At the Best One Convenience Store in the city’s Bath Row, we bought a grinder on open display for £1.99 and another at the same price at an Esso station on the same road.
Our reporters bought items used to consume the illegal drug such as pipes and bongs, along with grinders that break down herbal cannabis to make it easier to smoke. The accessories were often on display next to crisps and sweets
At a Londis store in Birmingham’s Suffolk Street Queensway, grinders adorned with the sign of a cannabis leaf and the word ‘Amsterdam’ were being sold. Pipes in packaging decorated with cannabis leaves were also on display.
In Stockport, Greater Manchester, a news kiosk yards from a McDonald’s packed with children openly sold bongs – tall pipes that are filled with water to smoke cannabis – on a shelf next to crisps and sweets.

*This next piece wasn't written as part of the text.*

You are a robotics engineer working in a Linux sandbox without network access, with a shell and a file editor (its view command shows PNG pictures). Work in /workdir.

The kit was visible from the street and the shopkeeper said the bongs had sold well in the run-up to Christmas. In London, we found a general store on the concourse of Victoria railway station offering grinders. At Portobello Market in West London, the London Amazing Gifts stall sold us a Haze White Widow lollipop with ‘real cannabis inside’ and a packet of ‘Gorilla Hemp’.
Major retailers such as Londis and Esso were among those selling cannabis paraphernalia at some of their outlets
Both items are legal because they contain less than 0.2 per cent of THC (tetrahydrocannabinol), the drug’s main psychoactive compound. Mary Brett, of campaign group Cannabis Skunk Sense, said the open sale of drug accessories pointed to a normalisation of cannabis and warned it was ‘a tide that can’t be stopped’. Critics say the drug – especially stronger strains known as skunk – can increase the risk of psychosis.
Last night an Esso spokesman said that its stations were independent ‘branded wholesalers’ and the company had no control over what was sold apart from fuel. A Londis spokesman said independent retailers traded under the brand, adding: ‘Londis does not supply cannabis-related products but individual retailers can source products from specialist suppliers.All Londis retailers are bound to comply with the law.’
Spar, Nisa and Best One did not respond to requests for comment.